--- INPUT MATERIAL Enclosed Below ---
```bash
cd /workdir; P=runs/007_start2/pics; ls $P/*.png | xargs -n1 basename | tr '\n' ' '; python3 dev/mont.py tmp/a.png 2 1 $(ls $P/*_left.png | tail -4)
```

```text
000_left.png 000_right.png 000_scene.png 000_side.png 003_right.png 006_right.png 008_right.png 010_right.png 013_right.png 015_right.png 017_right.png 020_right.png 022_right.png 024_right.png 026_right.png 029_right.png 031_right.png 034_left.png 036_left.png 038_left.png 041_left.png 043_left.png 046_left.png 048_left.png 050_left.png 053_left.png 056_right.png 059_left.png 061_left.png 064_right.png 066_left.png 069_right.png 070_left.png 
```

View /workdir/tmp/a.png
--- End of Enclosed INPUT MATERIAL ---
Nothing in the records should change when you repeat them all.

```bash
cd /workdir; P=runs/007_start2/pics; ls $P/*.png | xargs -n1 basename | tr '\n' ' '; python3 dev/mont.py tmp/a.png 2 1 $(ls $P/*_left.png | tail -4)
```

```text
000_left.png 000_right.png 000_scene.png 000_side.png 003_right.png 006_right.png 008_right.png 010_right.png 013_right.png 015_right.png 017_right.png 020_right.png 022_right.png 024_right.png 026_right.png 029_right.png 031_right.png 034_left.png 036_left.png 038_left.png 041_left.png 043_left.png 046_left.png 048_left.png 050_left.png 053_left.png 056_right.png 059_left.png 061_left.png 064_right.png 066_left.png 069_right.png 070_left.png 
```

View /workdir/tmp/a.png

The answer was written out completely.